RULER: Representation-Level Verification of Machine Unlearning

Researchers introduced RULER, a set of representation-level verification metrics for machine unlearning, after finding that current output-level tests can pass even when models retain forgotten data internally. The oracle-comparative metric M2 detected significant residual information in 10 of 12 conditions across four approximate unlearning methods, while the oracle-free metric M4 identified identity-level memorization in face recognition models that no tested method could fully erase. The findings expose a critical gap in existing unlearning verification protocols, revealing that models can satisfy membership inference and accuracy benchmarks while still encoding forgotten records in their intermediate representations.
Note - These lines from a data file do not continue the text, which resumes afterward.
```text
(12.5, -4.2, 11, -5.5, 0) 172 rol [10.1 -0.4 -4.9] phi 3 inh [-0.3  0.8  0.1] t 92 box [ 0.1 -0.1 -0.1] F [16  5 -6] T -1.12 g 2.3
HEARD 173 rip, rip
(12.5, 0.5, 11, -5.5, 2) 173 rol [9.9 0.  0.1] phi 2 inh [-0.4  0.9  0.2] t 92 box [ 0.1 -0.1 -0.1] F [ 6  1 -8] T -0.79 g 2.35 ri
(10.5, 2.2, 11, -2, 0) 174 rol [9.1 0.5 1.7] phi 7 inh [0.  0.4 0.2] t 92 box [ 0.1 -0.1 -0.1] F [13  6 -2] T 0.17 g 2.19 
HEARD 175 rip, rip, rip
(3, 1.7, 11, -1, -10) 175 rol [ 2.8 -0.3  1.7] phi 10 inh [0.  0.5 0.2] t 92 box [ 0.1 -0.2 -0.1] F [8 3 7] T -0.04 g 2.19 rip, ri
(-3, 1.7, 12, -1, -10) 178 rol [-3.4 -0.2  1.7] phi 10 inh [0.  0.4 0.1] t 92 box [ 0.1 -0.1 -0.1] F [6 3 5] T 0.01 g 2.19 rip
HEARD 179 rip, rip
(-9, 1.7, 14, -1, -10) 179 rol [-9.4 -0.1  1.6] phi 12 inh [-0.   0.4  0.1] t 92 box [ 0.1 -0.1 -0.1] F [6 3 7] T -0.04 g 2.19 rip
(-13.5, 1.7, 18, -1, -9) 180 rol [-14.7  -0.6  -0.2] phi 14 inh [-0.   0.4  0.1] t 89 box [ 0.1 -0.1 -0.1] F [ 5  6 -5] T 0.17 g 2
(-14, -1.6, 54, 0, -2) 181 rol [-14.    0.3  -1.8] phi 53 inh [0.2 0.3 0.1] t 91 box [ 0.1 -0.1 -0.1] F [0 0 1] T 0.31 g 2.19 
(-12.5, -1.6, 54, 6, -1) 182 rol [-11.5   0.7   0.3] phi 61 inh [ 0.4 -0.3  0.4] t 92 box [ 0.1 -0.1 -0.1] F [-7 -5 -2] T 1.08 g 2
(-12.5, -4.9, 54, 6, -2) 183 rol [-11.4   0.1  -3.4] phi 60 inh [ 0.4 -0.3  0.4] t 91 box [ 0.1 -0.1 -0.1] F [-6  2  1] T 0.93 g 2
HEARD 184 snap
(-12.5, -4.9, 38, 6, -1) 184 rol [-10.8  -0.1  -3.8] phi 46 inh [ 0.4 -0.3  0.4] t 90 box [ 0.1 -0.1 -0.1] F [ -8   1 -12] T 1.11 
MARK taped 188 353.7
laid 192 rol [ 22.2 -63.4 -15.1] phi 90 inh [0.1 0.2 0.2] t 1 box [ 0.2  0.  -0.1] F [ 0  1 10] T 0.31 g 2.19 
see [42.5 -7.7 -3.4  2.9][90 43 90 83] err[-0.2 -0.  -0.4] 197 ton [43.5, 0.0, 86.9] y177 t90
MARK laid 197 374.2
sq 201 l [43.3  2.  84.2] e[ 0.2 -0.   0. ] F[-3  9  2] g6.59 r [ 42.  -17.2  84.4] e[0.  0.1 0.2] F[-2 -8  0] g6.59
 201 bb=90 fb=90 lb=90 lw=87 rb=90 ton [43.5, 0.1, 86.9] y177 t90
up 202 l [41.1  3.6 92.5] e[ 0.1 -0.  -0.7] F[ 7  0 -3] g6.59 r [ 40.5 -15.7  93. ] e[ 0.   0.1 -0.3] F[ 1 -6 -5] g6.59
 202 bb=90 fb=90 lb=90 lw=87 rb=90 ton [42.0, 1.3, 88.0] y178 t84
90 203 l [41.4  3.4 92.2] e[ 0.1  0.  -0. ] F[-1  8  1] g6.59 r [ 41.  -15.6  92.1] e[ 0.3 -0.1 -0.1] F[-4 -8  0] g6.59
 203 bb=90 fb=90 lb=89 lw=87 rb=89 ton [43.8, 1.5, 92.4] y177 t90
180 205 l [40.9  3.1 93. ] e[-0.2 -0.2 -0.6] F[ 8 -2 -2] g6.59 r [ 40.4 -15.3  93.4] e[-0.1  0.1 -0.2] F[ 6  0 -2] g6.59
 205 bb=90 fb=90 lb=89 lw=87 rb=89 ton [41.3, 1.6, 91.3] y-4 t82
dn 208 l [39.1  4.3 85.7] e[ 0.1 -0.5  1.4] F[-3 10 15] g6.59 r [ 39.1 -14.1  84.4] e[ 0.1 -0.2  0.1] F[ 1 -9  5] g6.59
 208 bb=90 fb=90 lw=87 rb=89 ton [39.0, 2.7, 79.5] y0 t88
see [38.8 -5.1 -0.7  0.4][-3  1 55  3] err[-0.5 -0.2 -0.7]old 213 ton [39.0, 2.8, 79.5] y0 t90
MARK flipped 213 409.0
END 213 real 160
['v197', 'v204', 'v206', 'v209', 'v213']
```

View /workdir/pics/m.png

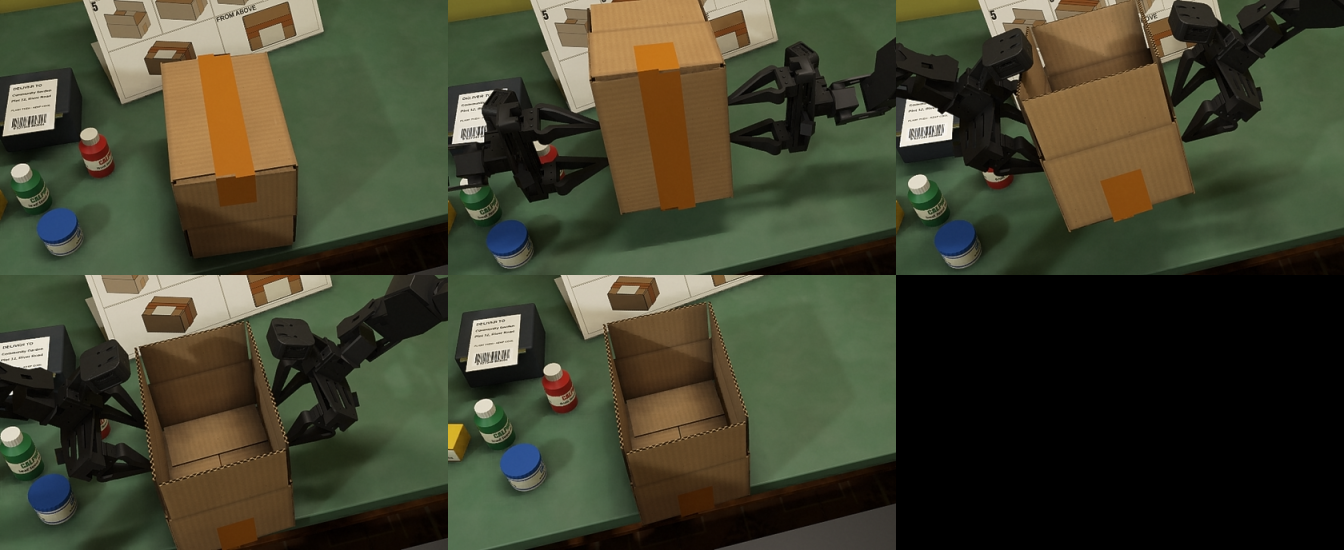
arXiv:2605.27569v1 Announce Type: new Abstract: Machine unlearning aims to remove the influence of specific training records from a deployed model without retraining from scratch. Current protocols verify this at the output level through membership inference, retain accuracy, and forget-set accuracy, but a model can satisfy all three whilst still encoding forgotten records in its intermediate representations. We introduce RULER, a set of representation-level verification metrics. The oracle-comparative metric M2 measures whether forget-set records occupy the same representational position as in a model retrained without them. The oracle-free metric M4 detects residuals from the unlearned model's internal similarity structure alone, without retraining. Four approximate unlearning methods all pass output-level evaluation, yet under a linear mixed-effects model M2 detects significant residuals in 10 of 12 conditions p<0.05 , with effect sizes growing as the forget fraction increases. A fifth method, Bad Teacher, shows the same residuals despite a different forgetting mechanism. M4 acts as a pre-unlearning diagnostic across tabular, image, clinical text, and face-identity settings: it detects identity-level memorisation in face recognition models where no tested method fully erases the signal.